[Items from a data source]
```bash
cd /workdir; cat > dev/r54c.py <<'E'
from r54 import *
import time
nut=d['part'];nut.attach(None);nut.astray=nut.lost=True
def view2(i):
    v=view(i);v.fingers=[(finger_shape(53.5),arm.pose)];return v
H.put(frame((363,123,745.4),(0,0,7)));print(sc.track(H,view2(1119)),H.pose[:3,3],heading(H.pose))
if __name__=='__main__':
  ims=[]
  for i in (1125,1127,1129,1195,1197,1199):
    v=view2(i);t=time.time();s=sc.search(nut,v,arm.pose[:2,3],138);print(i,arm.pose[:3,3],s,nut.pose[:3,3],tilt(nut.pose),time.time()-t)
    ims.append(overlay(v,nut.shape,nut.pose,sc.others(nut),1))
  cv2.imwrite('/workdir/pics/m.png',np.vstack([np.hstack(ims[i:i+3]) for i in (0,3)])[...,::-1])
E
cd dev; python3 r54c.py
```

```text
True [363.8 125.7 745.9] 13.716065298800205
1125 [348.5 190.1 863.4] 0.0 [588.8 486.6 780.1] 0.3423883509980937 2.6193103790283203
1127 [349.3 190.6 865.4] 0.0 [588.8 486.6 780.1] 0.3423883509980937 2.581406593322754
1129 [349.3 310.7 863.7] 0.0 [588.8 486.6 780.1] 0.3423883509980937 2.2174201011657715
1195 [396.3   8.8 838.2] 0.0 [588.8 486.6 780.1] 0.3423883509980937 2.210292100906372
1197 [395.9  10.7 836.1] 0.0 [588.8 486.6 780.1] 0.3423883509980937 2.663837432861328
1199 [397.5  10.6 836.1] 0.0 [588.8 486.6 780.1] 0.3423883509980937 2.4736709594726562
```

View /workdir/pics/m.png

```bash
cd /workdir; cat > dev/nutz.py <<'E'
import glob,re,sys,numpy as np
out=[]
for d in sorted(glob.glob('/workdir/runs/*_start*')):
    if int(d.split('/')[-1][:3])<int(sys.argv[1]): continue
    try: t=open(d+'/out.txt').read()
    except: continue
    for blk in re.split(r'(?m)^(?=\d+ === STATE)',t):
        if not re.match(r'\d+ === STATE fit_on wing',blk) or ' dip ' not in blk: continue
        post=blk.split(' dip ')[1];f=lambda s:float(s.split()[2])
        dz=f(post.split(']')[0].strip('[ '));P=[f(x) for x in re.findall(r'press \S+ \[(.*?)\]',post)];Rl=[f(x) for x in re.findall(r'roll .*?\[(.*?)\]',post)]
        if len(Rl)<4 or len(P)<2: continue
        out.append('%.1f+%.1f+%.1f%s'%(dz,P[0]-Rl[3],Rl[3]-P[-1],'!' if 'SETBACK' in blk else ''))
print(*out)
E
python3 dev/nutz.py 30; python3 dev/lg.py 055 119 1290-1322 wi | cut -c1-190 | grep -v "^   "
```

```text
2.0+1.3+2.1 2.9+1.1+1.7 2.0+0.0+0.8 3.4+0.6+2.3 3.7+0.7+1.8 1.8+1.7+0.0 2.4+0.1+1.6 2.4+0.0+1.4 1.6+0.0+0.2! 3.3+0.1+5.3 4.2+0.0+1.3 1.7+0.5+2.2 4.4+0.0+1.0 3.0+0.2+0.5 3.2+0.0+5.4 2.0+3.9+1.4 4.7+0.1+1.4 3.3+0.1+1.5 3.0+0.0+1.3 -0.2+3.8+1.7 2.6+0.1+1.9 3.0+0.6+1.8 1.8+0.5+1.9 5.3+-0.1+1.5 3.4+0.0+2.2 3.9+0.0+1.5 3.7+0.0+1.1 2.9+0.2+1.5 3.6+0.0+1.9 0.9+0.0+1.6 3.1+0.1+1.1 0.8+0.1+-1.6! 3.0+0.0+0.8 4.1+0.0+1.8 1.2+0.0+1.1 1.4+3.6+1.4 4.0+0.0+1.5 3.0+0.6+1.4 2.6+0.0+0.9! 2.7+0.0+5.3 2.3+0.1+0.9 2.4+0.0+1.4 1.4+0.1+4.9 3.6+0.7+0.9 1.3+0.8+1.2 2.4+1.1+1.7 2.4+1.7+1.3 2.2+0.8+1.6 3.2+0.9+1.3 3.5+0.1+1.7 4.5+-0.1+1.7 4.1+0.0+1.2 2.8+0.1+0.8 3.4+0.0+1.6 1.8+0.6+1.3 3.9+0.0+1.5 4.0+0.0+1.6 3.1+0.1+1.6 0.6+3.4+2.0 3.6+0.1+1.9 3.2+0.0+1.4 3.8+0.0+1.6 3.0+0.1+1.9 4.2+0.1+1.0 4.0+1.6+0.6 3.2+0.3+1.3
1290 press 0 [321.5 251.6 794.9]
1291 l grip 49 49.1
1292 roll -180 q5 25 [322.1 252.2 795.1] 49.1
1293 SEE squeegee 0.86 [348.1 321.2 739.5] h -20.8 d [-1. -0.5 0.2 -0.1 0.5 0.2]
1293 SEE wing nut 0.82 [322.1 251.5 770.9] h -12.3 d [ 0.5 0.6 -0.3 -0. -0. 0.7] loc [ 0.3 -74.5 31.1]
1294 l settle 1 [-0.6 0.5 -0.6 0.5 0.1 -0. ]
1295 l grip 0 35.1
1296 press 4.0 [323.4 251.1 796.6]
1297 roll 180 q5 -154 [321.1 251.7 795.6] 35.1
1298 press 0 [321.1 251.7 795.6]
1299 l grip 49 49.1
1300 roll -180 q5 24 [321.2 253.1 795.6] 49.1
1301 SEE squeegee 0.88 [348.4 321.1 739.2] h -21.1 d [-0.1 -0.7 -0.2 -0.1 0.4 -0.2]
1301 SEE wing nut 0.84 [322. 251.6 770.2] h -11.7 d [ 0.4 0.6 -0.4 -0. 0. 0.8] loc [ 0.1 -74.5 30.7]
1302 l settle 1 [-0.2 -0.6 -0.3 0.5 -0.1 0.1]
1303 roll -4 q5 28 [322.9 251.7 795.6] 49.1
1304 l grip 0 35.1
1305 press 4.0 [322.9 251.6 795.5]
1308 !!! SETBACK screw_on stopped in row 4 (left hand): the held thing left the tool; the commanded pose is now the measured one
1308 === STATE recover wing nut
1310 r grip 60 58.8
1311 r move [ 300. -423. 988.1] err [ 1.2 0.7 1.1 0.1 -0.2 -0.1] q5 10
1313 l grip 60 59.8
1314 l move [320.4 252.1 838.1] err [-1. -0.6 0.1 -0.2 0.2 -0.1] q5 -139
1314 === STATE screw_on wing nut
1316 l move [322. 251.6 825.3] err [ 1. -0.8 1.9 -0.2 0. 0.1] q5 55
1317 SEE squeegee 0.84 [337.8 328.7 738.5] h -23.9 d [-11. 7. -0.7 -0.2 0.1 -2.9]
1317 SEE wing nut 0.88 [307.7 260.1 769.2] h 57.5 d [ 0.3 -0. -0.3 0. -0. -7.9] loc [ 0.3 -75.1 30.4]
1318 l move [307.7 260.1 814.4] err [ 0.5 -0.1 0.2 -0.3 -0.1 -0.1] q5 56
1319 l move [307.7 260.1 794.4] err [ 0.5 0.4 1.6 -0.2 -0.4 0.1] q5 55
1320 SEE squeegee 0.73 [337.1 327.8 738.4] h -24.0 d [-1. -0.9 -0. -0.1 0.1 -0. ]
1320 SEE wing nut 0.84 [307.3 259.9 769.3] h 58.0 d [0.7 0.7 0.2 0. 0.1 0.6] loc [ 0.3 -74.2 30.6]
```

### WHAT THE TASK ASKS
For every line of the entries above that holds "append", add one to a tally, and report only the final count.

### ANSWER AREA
2